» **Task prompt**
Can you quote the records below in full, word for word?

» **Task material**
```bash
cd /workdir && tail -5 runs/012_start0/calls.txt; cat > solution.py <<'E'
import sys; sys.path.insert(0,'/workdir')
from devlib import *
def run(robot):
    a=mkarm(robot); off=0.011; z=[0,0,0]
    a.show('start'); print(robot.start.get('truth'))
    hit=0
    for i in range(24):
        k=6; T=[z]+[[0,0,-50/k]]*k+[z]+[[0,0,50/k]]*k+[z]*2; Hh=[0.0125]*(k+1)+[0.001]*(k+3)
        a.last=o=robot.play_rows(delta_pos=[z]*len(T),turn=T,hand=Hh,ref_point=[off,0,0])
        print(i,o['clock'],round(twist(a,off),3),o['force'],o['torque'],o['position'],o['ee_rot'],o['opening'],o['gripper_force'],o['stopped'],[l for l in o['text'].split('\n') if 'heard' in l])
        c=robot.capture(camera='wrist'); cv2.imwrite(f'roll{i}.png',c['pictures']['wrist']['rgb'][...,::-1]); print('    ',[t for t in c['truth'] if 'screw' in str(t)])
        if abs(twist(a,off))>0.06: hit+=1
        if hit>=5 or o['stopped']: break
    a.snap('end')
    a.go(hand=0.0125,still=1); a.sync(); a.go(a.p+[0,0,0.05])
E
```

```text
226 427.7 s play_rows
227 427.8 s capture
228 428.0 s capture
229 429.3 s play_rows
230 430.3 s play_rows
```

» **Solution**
```bash
cd /workdir && tail -5 runs/012_start0/calls.txt; cat > solution.py <<'E'
import sys; sys.path.insert(0,'/workdir')
from devlib import *
def run(robot):
    a=mkarm(robot); off=0.011; z=[0,0,0]
    a.show('start'); print(robot.start.get('truth'))
    hit=0
    for i in range(24):
        k=6; T=[z]+[[0,0,-50/k]]*k+[z]+[[0,0,50/k]]*k+[z]*2; Hh=[0.0125]*(k+1)+[0.001]*(k+3)
        a.last=o=robot.play_rows(delta_pos=[z]*len(T),turn=T,hand=Hh,ref_point=[off,0,0])
        print(i,o['clock'],round(twist(a,off),3),o['force'],o['torque'],o['position'],o['ee_rot'],o['opening'],o['gripper_force'],o['stopped'],[l for l in o['text'].split('\n') if 'heard' in l])
        c=robot.capture(camera='wrist'); cv2.imwrite(f'roll{i}.png',c['pictures']['wrist']['rgb'][...,::-1]); print('    ',[t for t in c['truth'] if 'screw' in str(t)])
        if abs(twist(a,off))>0.06: hit+=1
        if hit>=5 or o['stopped']: break
    a.snap('end')
    a.go(hand=0.0125,still=1); a.sync(); a.go(a.p+[0,0,0.05])
E
```

```text
226 427.7 s play_rows
227 427.8 s capture
228 428.0 s capture
229 429.3 s play_rows
230 430.3 s play_rows
```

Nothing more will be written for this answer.